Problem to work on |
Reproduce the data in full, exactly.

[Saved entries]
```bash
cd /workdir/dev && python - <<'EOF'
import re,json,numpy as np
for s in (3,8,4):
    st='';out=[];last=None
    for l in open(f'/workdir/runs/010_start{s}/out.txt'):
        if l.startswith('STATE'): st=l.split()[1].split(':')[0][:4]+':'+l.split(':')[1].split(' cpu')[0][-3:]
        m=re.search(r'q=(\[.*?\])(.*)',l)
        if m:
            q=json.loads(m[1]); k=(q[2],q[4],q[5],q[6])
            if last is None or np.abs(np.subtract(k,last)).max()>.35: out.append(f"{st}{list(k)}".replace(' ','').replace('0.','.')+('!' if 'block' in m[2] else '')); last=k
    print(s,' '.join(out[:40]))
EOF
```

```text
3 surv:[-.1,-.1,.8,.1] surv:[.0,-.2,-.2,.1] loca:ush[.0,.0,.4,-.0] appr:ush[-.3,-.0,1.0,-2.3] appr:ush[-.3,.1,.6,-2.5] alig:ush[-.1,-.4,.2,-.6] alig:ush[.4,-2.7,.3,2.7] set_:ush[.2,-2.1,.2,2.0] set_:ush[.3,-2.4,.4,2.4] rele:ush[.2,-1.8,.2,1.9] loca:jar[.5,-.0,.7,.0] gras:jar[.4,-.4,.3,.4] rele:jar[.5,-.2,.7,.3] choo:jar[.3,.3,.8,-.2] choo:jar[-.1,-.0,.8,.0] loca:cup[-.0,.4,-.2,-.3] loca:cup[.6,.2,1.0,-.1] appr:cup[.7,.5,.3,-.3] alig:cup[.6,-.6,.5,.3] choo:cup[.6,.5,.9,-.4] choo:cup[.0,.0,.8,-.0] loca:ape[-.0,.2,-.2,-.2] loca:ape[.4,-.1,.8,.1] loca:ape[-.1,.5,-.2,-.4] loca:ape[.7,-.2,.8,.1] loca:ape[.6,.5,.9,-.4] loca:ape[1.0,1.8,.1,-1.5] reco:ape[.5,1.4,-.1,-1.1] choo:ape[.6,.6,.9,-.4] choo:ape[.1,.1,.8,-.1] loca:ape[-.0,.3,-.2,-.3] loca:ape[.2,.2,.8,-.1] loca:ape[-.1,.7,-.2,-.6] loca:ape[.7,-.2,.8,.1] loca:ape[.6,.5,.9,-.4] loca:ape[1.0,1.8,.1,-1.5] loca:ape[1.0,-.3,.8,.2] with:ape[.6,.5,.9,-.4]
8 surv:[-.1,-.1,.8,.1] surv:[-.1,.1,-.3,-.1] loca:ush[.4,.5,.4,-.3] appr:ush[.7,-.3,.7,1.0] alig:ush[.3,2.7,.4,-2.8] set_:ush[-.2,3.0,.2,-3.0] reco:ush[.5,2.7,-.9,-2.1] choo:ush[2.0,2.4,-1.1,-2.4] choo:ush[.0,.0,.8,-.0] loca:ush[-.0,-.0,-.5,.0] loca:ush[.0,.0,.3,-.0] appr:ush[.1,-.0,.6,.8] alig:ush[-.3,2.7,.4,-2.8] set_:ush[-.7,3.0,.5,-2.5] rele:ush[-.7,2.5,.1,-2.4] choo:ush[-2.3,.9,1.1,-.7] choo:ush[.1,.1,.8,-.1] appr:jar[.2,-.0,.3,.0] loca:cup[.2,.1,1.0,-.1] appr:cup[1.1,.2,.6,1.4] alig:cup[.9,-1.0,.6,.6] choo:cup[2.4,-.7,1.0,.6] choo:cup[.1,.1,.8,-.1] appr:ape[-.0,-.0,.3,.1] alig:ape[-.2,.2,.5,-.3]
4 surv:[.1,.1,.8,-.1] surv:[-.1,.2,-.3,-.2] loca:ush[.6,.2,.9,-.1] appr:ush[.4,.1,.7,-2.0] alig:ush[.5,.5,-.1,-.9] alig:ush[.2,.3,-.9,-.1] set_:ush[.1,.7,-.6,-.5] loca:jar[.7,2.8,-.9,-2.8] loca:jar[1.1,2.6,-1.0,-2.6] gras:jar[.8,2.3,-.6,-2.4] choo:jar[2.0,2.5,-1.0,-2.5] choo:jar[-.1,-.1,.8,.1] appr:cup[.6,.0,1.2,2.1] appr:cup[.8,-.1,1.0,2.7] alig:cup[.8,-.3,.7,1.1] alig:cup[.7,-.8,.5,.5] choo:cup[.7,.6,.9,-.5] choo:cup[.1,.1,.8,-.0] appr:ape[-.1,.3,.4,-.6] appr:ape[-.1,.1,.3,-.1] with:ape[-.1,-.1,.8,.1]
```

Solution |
```bash
cd /workdir/dev && python - <<'EOF'
import re,json,numpy as np
for s in (3,8,4):
    st='';out=[];last=None
    for l in open(f'/workdir/runs/010_start{s}/out.txt'):
        if l.startswith('STATE'): st=l.split()[1].split(':')[0][:4]+':'+l.split(':')[1].split(' cpu')[0][-3:]
        m=re.search(r'q=(\[.*?\])(.*)',l)
        if m:
            q=json.loads(m[1]); k=(q[2],q[4],q[5],q[6])
            if last is None or np.abs(np.subtract(k,last)).max()>.35: out.append(f"{st}{list(k)}".replace(' ','').replace('0.','.')+('!' if 'block' in m[2] else '')); last=k
    print(s,' '.join(out[:40]))
EOF
```

```text
3 surv:[-.1,-.1,.8,.1] surv:[.0,-.2,-.2,.1] loca:ush[.0,.0,.4,-.0] appr:ush[-.3,-.0,1.0,-2.3] appr:ush[-.3,.1,.6,-2.5] alig:ush[-.1,-.4,.2,-.6] alig:ush[.4,-2.7,.3,2.7] set_:ush[.2,-2.1,.2,2.0] set_:ush[.3,-2.4,.4,2.4] rele:ush[.2,-1.8,.2,1.9] loca:jar[.5,-.0,.7,.0] gras:jar[.4,-.4,.3,.4] rele:jar[.5,-.2,.7,.3] choo:jar[.3,.3,.8,-.2] choo:jar[-.1,-.0,.8,.0] loca:cup[-.0,.4,-.2,-.3] loca:cup[.6,.2,1.0,-.1] appr:cup[.7,.5,.3,-.3] alig:cup[.6,-.6,.5,.3] choo:cup[.6,.5,.9,-.4] choo:cup[.0,.0,.8,-.0] loca:ape[-.0,.2,-.2,-.2] loca:ape[.4,-.1,.8,.1] loca:ape[-.1,.5,-.2,-.4] loca:ape[.7,-.2,.8,.1] loca:ape[.6,.5,.9,-.4] loca:ape[1.0,1.8,.1,-1.5] reco:ape[.5,1.4,-.1,-1.1] choo:ape[.6,.6,.9,-.4] choo:ape[.1,.1,.8,-.1] loca:ape[-.0,.3,-.2,-.3] loca:ape[.2,.2,.8,-.1] loca:ape[-.1,.7,-.2,-.6] loca:ape[.7,-.2,.8,.1] loca:ape[.6,.5,.9,-.4] loca:ape[1.0,1.8,.1,-1.5] loca:ape[1.0,-.3,.8,.2] with:ape[.6,.5,.9,-.4]
8 surv:[-.1,-.1,.8,.1] surv:[-.1,.1,-.3,-.1] loca:ush[.4,.5,.4,-.3] appr:ush[.7,-.3,.7,1.0] alig:ush[.3,2.7,.4,-2.8] set_:ush[-.2,3.0,.2,-3.0] reco:ush[.5,2.7,-.9,-2.1] choo:ush[2.0,2.4,-1.1,-2.4] choo:ush[.0,.0,.8,-.0] loca:ush[-.0,-.0,-.5,.0] loca:ush[.0,.0,.3,-.0] appr:ush[.1,-.0,.6,.8] alig:ush[-.3,2.7,.4,-2.8] set_:ush[-.7,3.0,.5,-2.5] rele:ush[-.7,2.5,.1,-2.4] choo:ush[-2.3,.9,1.1,-.7] choo:ush[.1,.1,.8,-.1] appr:jar[.2,-.0,.3,.0] loca:cup[.2,.1,1.0,-.1] appr:cup[1.1,.2,.6,1.4] alig:cup[.9,-1.0,.6,.6] choo:cup[2.4,-.7,1.0,.6] choo:cup[.1,.1,.8,-.1] appr:ape[-.0,-.0,.3,.1] alig:ape[-.2,.2,.5,-.3]
4 surv:[.1,.1,.8,-.1] surv:[-.1,.2,-.3,-.2] loca:ush[.6,.2,.9,-.1] appr:ush[.4,.1,.7,-2.0] alig:ush[.5,.5,-.1,-.9] alig:ush[.2,.3,-.9,-.1] set_:ush[.1,.7,-.6,-.5] loca:jar[.7,2.8,-.9,-2.8] loca:jar[1.1,2.6,-1.0,-2.6] gras:jar[.8,2.3,-.6,-2.4] choo:jar[2.0,2.5,-1.0,-2.5] choo:jar[-.1,-.1,.8,.1] appr:cup[.6,.0,1.2,2.1] appr:cup[.8,-.1,1.0,2.7] alig:cup[.8,-.3,.7,1.1] alig:cup[.7,-.8,.5,.5] choo:cup[.7,.6,.9,-.5] choo:cup[.1,.1,.8,-.0] appr:ape[-.1,.3,.4,-.6] appr:ape[-.1,.1,.3,-.1] with:ape[-.1,-.1,.8,.1]
```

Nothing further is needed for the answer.